A broad ranging mandate has been given to the commission to investigate the matter although its real purpose is to investigate the airborne regiment in its preparedness, its selection and its actions in Somalia, the actions thereafter, the actions at National Defence Headquarters, the actions of politicians and all things that go into training, morale building and genuine good leadership within the forces.

The government tabled a report on defence in the House entitled "Security in the Changing World" which called for a number of things. We would like to see one of them, an annual debate in Parliament in both the Senate and the House of Commons on defence. It would provide an opportunity to put forward thoughts on defence. It would be important for it to be held as quickly as possible after the defence estimates were tabled so that it would be relevant, current and not at arm's length or distanced from the realities of the budget at hand.
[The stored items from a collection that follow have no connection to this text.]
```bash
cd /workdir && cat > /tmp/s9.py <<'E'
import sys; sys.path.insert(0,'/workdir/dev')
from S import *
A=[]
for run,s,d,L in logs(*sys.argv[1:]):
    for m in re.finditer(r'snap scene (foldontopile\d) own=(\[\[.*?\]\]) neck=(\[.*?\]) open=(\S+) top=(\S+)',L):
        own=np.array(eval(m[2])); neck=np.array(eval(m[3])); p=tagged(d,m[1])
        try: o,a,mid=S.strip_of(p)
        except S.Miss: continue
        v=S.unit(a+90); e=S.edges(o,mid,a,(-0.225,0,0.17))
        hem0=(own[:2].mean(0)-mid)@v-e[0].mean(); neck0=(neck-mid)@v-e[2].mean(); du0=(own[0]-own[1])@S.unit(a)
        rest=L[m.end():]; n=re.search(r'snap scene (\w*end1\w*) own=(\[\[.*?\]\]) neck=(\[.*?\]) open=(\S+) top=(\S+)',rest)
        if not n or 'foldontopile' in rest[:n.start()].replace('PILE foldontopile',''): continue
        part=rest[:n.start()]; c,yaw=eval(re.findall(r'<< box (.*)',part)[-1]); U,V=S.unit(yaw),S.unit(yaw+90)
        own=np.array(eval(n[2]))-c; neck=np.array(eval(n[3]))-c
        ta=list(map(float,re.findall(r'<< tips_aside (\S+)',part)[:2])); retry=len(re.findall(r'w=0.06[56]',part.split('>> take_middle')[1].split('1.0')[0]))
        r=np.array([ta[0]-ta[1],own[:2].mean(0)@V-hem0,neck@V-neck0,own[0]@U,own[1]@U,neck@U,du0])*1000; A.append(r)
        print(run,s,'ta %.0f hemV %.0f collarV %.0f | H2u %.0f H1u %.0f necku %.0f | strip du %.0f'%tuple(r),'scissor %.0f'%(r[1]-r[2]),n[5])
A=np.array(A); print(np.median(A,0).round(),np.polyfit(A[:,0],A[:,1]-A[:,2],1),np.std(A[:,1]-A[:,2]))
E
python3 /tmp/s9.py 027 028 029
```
The report also requested that there be an ongoing standing committee to review matters directly involving national defence issues and that the committee report back to the House. As I have said, the recommendations were clear. The annual defence review and assessment would be one mandate that could be given to the standing committee on defence, making it meaningful and giving it purpose.

The report indicated that there was a role for the standing committee to investigate and oversee the defence budget and major procurement by the government dealing with defence capital expenditures. The committee would be able to bring forward expert witnesses. It could call upon the Auditor General. It could call upon other learned persons within government ranks for their expertise. Then the committee could report to Parliament in a meaningful and forceful manner about its findings.

I am very pleased to have joined in the debate today. The hon. member for Saanich-Gulf Islands made some very valid points.

Many of the points he wishes to see covered could be tumbled into the commission that has been established by the Minister of National Defence and picked up and reviewed as part of that mandate.

The minister has been most energetic, forthright and insightful in terms of the judgment he brings to the House. On behalf of all Canadians he has worked on behalf of the armed forces.